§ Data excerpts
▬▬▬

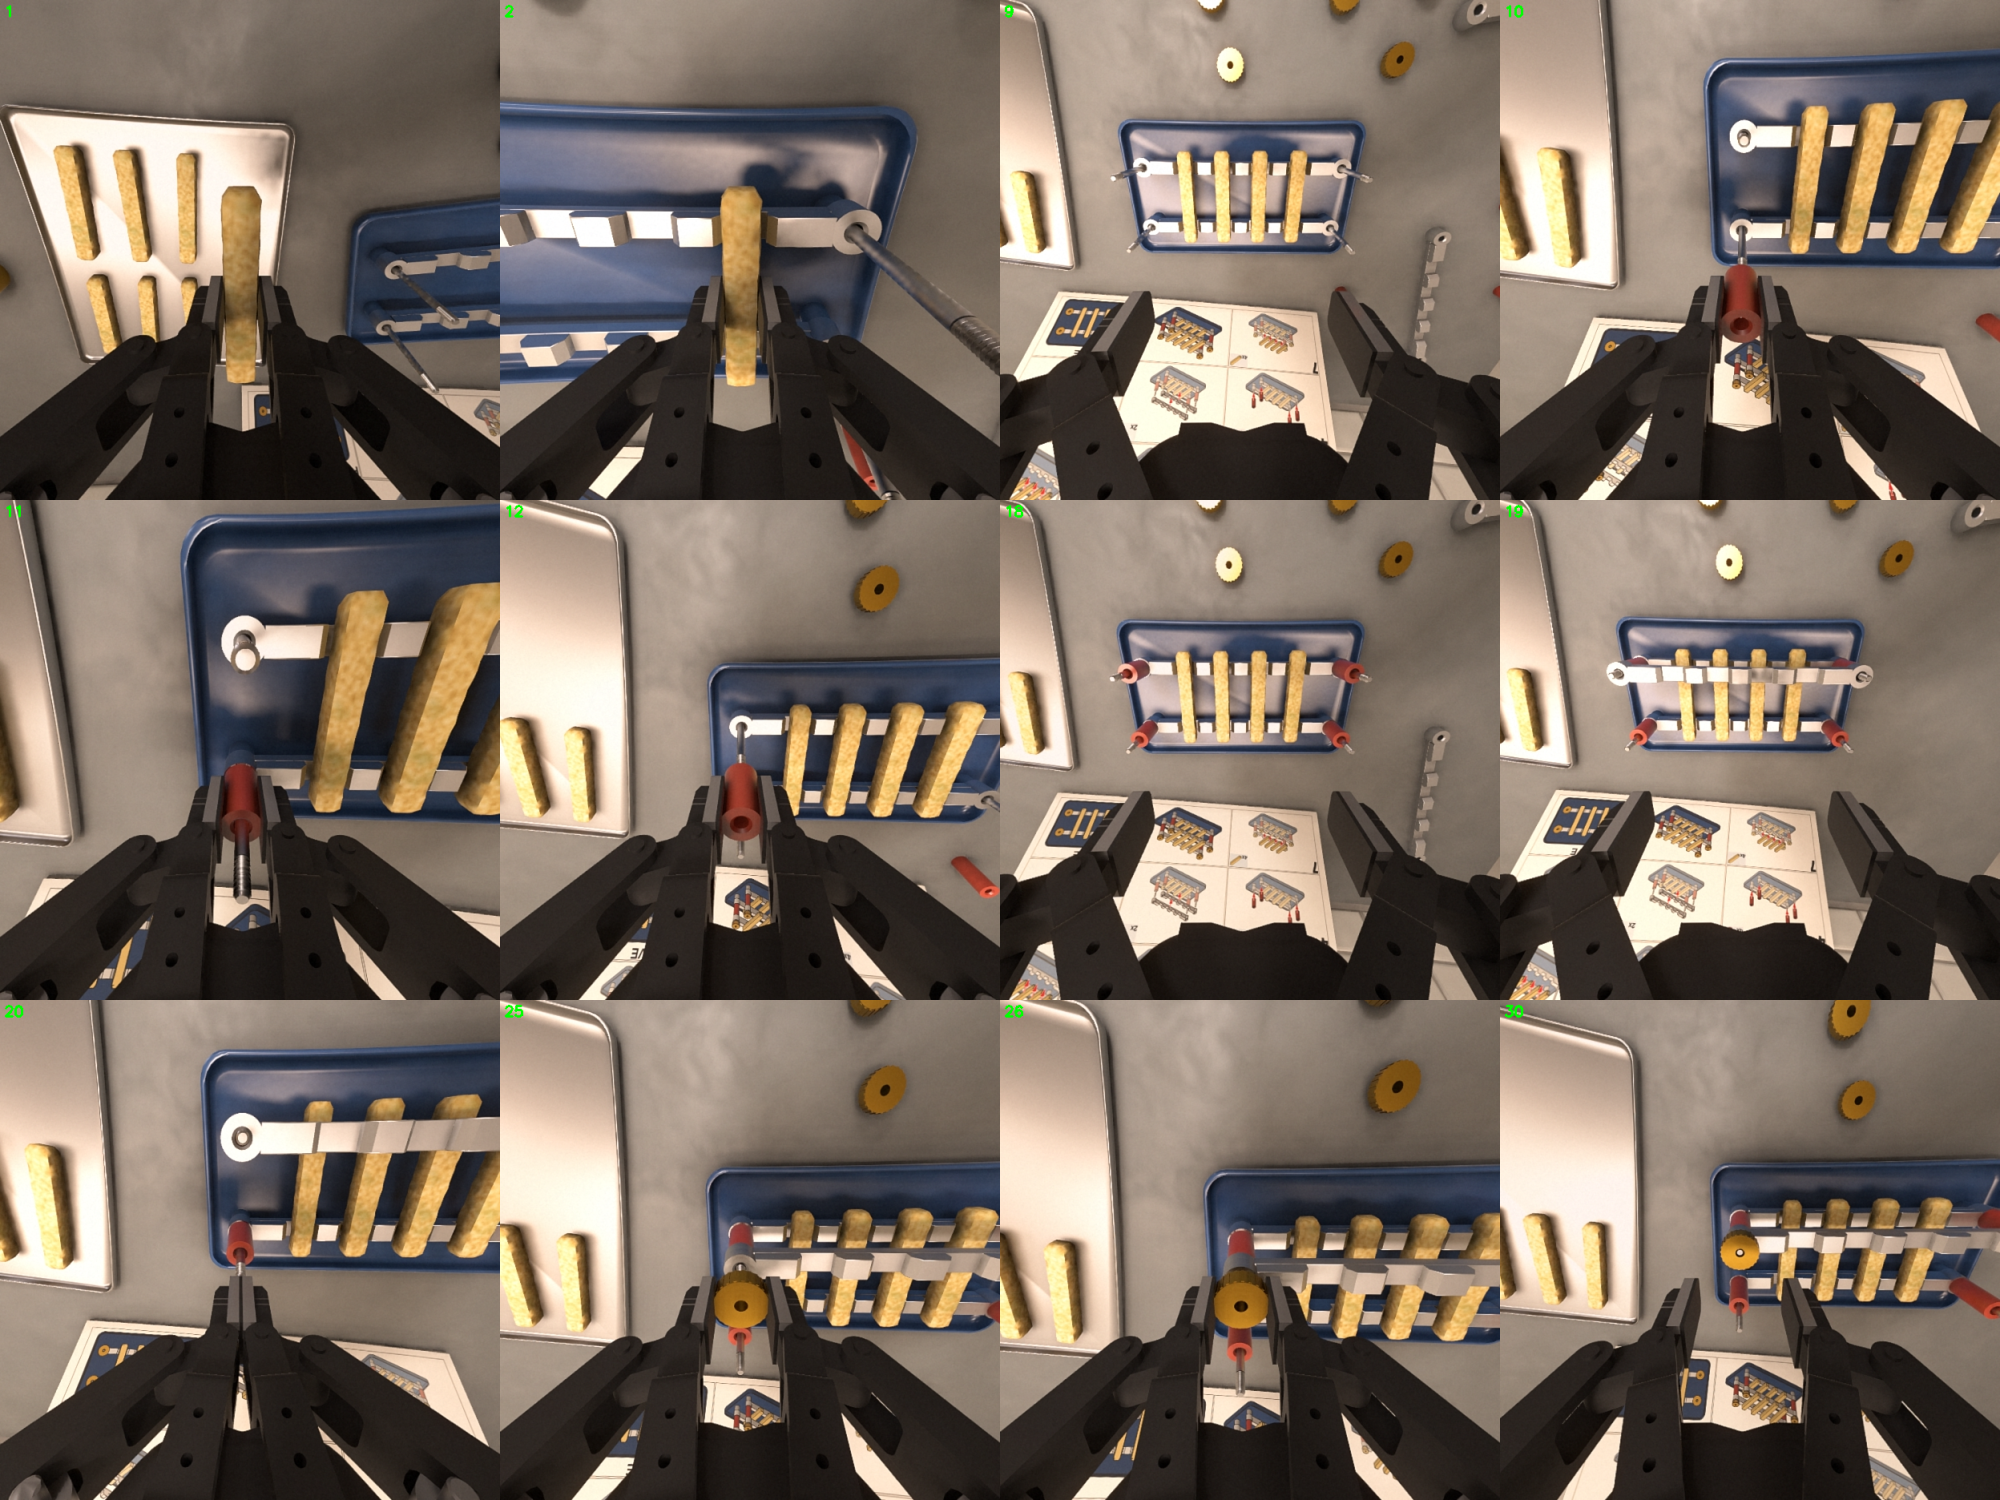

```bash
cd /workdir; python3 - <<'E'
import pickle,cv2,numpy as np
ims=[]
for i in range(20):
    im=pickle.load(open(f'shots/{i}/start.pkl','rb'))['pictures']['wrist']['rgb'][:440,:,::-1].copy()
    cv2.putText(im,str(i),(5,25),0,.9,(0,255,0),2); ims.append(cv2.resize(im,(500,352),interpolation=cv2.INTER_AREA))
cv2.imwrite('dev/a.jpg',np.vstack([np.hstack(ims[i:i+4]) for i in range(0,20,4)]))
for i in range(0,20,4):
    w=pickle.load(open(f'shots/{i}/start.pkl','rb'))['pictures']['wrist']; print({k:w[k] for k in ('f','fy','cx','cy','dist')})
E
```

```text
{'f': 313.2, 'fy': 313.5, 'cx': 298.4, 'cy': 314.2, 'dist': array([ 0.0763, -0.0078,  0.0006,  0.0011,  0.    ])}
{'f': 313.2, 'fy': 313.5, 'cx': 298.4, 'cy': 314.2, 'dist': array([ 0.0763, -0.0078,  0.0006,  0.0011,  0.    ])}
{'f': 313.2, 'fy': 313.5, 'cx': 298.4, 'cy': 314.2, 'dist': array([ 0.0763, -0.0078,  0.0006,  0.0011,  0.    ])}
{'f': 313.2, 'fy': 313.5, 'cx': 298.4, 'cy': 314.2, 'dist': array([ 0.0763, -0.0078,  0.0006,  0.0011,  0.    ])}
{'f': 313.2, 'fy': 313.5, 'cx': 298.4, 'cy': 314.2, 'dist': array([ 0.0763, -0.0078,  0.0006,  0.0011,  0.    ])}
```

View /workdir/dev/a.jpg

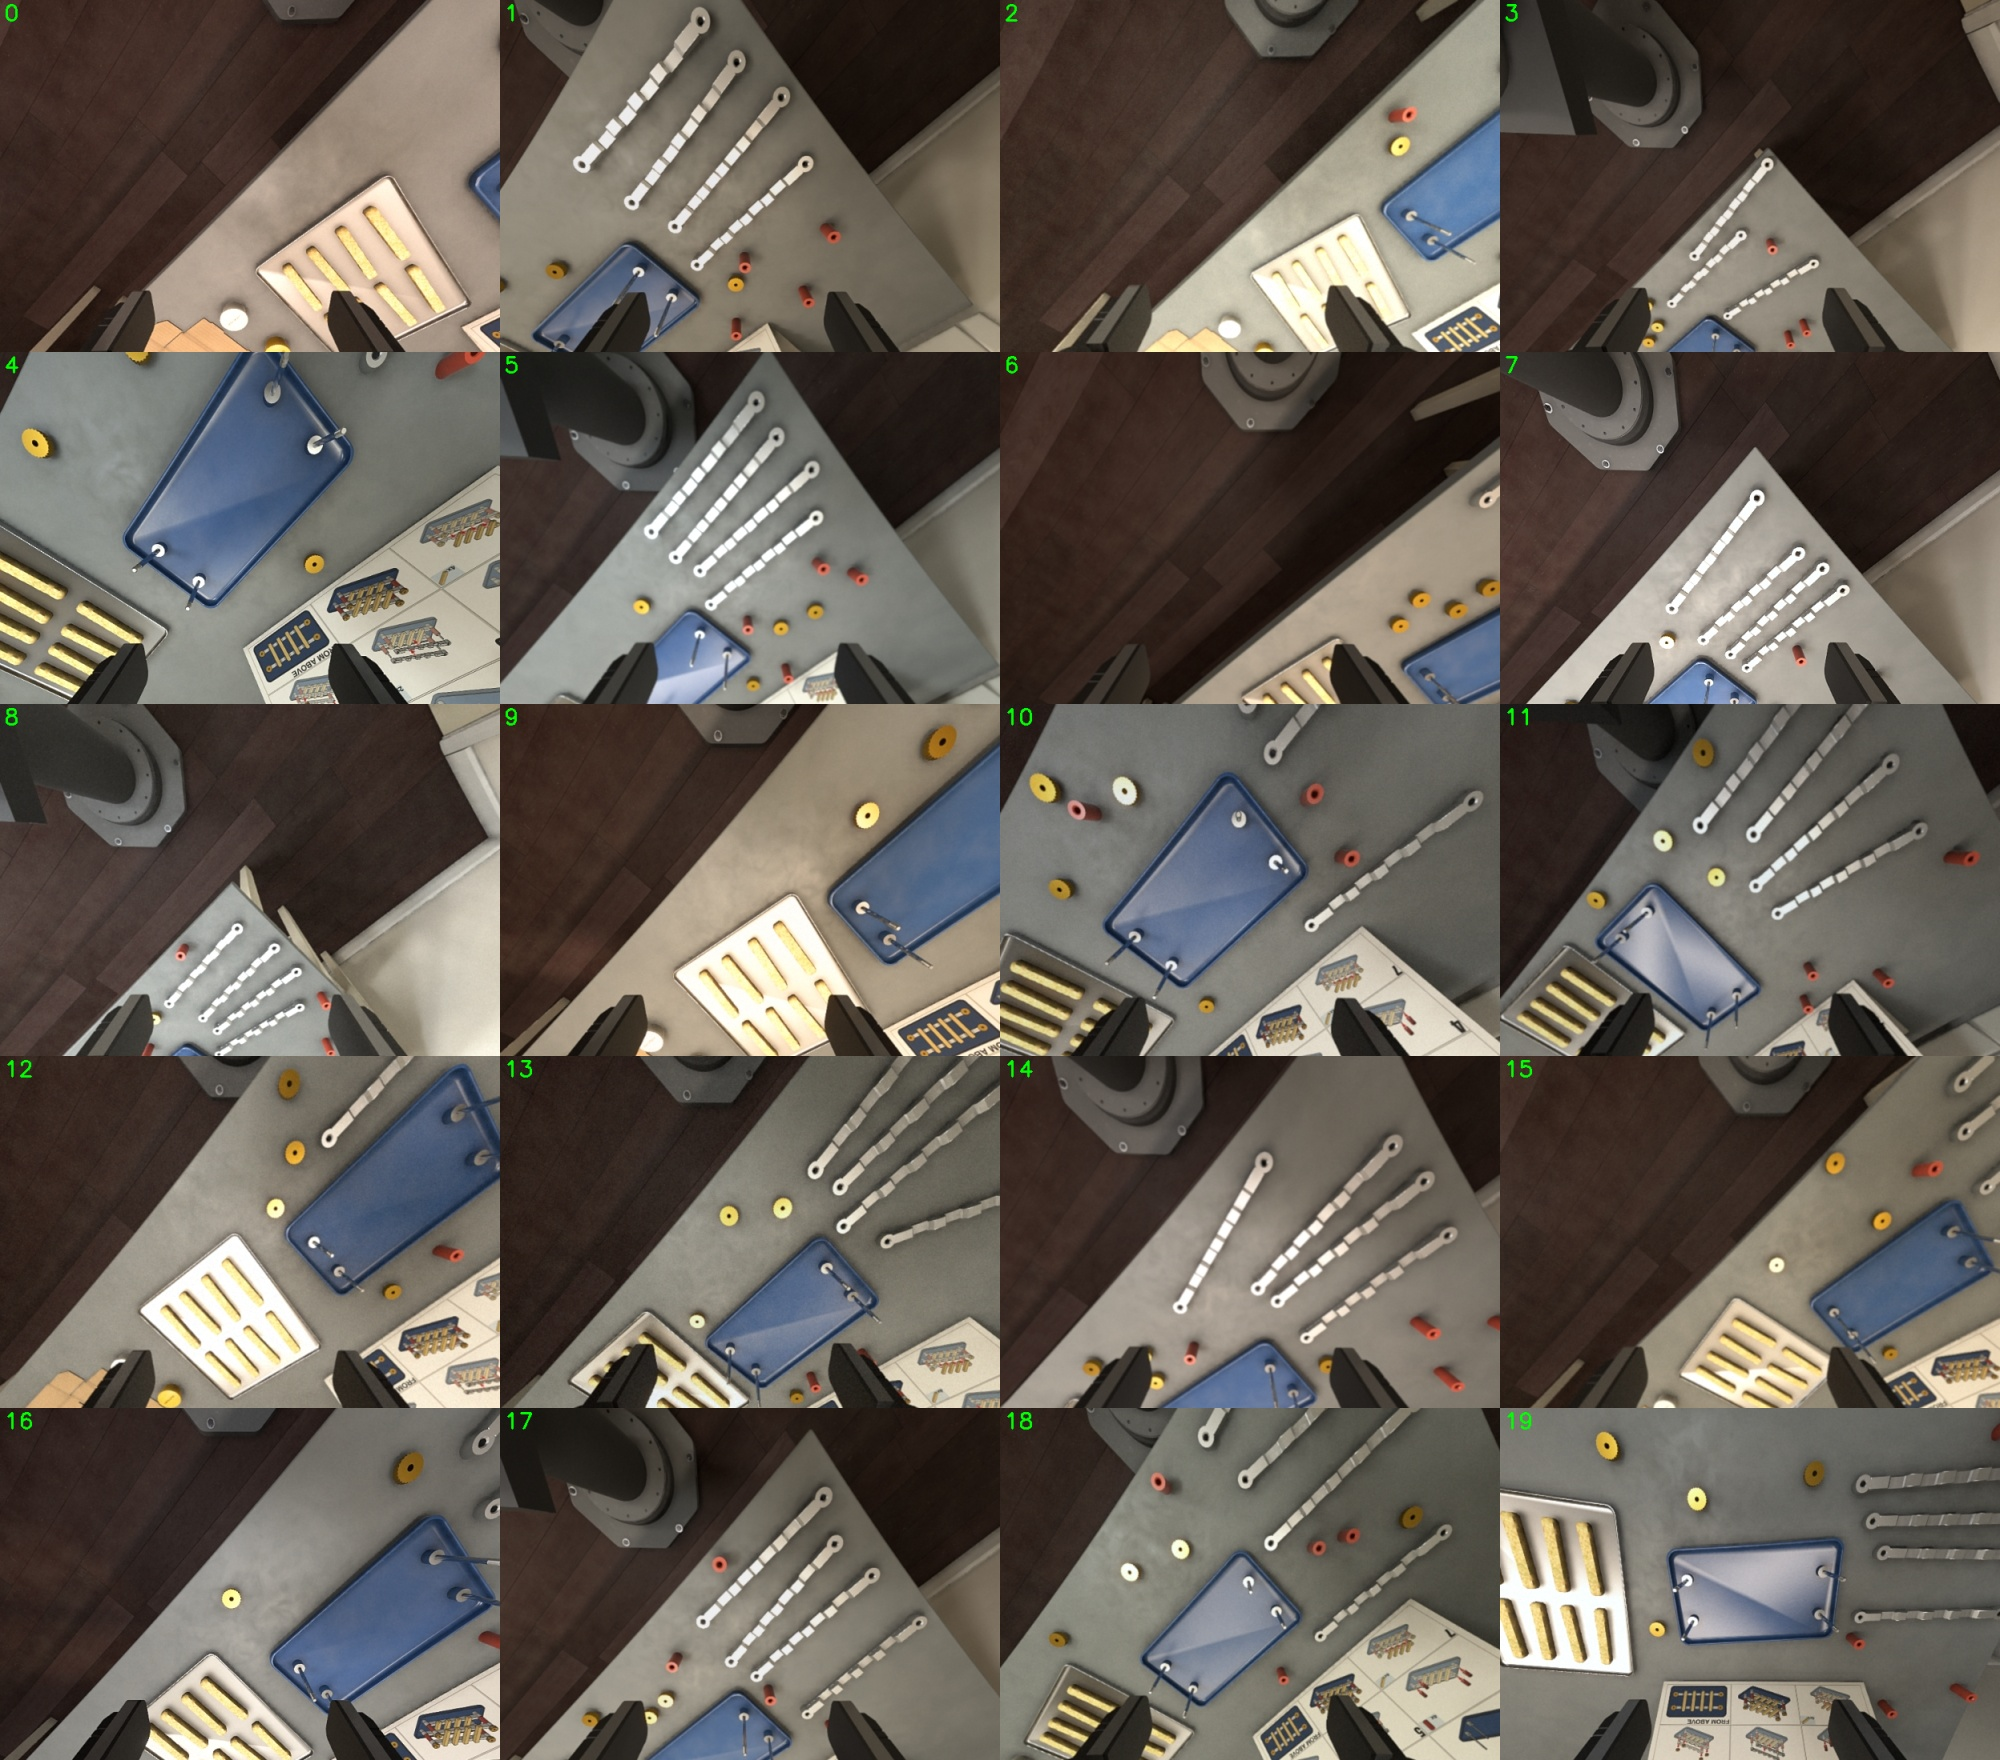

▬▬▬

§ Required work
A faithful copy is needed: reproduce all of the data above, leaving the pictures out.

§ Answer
```bash
cd /workdir; python3 - <<'E'
import pickle,cv2,numpy as np
ims=[]
for i in range(20):
    im=pickle.load(open(f'shots/{i}/start.pkl','rb'))['pictures']['wrist']['rgb'][:440,:,::-1].copy()
    cv2.putText(im,str(i),(5,25),0,.9,(0,255,0),2); ims.append(cv2.resize(im,(500,352),interpolation=cv2.INTER_AREA))
cv2.imwrite('dev/a.jpg',np.vstack([np.hstack(ims[i:i+4]) for i in range(0,20,4)]))
for i in range(0,20,4):
    w=pickle.load(open(f'shots/{i}/start.pkl','rb'))['pictures']['wrist']; print({k:w[k] for k in ('f','fy','cx','cy','dist')})
E
```

```text
{'f': 313.2, 'fy': 313.5, 'cx': 298.4, 'cy': 314.2, 'dist': array([ 0.0763, -0.0078,  0.0006,  0.0011,  0.    ])}
{'f': 313.2, 'fy': 313.5, 'cx': 298.4, 'cy': 314.2, 'dist': array([ 0.0763, -0.0078,  0.0006,  0.0011,  0.    ])}
{'f': 313.2, 'fy': 313.5, 'cx': 298.4, 'cy': 314.2, 'dist': array([ 0.0763, -0.0078,  0.0006,  0.0011,  0.    ])}
{'f': 313.2, 'fy': 313.5, 'cx': 298.4, 'cy': 314.2, 'dist': array([ 0.0763, -0.0078,  0.0006,  0.0011,  0.    ])}
{'f': 313.2, 'fy': 313.5, 'cx': 298.4, 'cy': 314.2, 'dist': array([ 0.0763, -0.0078,  0.0006,  0.0011,  0.    ])}
```

View /workdir/dev/a.jpg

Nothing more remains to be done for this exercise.